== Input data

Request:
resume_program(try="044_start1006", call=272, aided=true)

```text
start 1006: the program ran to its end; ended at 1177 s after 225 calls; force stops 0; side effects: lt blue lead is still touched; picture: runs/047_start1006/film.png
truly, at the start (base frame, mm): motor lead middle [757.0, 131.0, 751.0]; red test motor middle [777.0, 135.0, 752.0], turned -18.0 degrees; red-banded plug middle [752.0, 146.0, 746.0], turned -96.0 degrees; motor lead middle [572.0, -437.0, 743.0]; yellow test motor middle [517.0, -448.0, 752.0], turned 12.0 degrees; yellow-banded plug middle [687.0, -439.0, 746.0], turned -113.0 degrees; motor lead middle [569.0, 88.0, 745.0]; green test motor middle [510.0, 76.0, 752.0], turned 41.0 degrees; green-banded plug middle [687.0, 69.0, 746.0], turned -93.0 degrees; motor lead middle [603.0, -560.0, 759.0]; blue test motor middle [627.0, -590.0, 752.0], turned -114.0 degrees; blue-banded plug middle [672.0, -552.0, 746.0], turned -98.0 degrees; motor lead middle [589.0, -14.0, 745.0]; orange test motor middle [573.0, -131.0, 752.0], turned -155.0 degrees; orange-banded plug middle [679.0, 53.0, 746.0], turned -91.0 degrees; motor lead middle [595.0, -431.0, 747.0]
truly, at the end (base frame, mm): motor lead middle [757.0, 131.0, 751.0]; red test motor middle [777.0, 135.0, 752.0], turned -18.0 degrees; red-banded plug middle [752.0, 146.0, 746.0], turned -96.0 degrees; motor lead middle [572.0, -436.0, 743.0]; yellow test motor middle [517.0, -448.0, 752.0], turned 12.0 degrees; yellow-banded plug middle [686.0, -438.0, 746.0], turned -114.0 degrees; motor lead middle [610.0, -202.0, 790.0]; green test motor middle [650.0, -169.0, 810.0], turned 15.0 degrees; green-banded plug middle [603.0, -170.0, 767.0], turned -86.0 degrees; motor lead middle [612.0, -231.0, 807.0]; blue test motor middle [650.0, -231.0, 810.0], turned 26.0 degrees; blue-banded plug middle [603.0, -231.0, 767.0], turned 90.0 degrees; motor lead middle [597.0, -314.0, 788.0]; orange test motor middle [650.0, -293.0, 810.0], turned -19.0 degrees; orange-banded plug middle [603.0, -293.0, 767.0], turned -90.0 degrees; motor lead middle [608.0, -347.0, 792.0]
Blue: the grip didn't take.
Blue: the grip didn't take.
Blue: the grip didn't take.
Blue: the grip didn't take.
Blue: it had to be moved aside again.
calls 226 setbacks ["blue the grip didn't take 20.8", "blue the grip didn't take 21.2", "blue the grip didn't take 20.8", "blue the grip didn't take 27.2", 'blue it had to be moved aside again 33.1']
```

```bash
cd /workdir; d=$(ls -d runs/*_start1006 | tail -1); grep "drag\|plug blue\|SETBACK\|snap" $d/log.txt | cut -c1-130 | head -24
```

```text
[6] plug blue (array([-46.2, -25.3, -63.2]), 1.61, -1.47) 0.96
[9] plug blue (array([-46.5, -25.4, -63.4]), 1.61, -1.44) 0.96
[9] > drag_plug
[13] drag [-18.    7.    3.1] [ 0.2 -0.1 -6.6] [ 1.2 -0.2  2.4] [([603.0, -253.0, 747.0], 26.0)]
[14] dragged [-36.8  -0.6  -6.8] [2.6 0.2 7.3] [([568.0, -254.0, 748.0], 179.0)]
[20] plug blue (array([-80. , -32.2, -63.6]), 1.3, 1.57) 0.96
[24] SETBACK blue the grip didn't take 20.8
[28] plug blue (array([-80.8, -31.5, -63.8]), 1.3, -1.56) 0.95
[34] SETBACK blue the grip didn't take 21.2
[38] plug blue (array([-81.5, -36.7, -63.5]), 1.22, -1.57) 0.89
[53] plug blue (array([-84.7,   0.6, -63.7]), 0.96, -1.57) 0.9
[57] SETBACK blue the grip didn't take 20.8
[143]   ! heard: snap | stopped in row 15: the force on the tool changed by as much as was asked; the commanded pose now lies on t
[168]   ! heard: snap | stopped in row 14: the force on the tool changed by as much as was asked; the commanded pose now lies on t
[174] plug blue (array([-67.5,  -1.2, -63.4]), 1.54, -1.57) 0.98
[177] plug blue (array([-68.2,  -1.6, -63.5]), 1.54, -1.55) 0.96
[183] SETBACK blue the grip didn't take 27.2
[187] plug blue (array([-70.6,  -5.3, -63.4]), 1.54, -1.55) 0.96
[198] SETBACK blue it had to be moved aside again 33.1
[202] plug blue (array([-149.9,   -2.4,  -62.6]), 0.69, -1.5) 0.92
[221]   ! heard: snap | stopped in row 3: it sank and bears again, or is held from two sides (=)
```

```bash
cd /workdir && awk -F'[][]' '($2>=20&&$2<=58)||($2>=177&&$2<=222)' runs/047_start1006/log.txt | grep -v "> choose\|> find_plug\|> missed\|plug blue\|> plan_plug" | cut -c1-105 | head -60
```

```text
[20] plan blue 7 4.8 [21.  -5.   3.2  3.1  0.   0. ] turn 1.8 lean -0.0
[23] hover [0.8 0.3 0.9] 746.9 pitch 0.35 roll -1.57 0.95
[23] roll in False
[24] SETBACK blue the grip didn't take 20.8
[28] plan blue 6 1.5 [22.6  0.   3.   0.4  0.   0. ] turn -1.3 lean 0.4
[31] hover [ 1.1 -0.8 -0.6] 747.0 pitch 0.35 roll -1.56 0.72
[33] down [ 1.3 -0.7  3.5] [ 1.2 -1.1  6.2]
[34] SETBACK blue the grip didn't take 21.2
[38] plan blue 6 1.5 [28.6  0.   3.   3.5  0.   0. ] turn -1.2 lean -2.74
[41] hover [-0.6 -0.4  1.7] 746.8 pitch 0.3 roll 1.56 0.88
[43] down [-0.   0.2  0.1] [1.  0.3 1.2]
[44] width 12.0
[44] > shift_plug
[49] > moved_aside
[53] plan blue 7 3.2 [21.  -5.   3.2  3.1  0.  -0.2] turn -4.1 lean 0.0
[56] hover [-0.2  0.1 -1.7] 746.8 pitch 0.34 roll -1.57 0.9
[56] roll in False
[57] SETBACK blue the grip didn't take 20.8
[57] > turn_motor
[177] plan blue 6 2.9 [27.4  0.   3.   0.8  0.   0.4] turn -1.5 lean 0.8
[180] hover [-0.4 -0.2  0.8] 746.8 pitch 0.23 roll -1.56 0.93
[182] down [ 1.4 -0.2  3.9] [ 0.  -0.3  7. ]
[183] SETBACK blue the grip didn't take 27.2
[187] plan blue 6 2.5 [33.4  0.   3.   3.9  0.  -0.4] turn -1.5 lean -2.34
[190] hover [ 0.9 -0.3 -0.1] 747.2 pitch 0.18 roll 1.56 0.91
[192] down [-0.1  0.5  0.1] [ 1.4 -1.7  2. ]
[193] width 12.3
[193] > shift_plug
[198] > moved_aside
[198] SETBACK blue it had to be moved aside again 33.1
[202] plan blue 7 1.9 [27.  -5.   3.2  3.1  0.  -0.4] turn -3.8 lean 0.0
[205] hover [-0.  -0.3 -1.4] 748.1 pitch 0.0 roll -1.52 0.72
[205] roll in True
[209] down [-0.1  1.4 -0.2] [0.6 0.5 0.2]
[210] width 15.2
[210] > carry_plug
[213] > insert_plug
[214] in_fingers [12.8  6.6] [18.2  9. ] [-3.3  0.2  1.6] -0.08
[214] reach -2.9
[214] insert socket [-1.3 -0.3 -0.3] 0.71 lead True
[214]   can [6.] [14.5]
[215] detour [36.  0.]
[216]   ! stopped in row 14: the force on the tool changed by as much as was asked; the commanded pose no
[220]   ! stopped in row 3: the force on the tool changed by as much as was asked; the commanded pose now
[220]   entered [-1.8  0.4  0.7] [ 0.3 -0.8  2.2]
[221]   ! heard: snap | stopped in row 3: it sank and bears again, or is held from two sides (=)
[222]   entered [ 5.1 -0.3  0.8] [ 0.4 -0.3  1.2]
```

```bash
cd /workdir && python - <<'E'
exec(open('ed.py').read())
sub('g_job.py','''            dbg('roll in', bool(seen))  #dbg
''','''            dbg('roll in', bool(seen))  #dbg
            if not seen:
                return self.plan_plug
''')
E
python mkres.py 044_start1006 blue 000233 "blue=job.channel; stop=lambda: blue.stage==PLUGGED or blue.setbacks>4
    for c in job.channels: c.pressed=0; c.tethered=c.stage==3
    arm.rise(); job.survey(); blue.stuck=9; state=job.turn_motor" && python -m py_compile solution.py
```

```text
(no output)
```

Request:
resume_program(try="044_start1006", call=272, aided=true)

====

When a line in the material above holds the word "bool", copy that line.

sub('g_job.py','''            dbg('roll in', bool(seen))  #dbg
''','''            dbg('roll in', bool(seen))  #dbg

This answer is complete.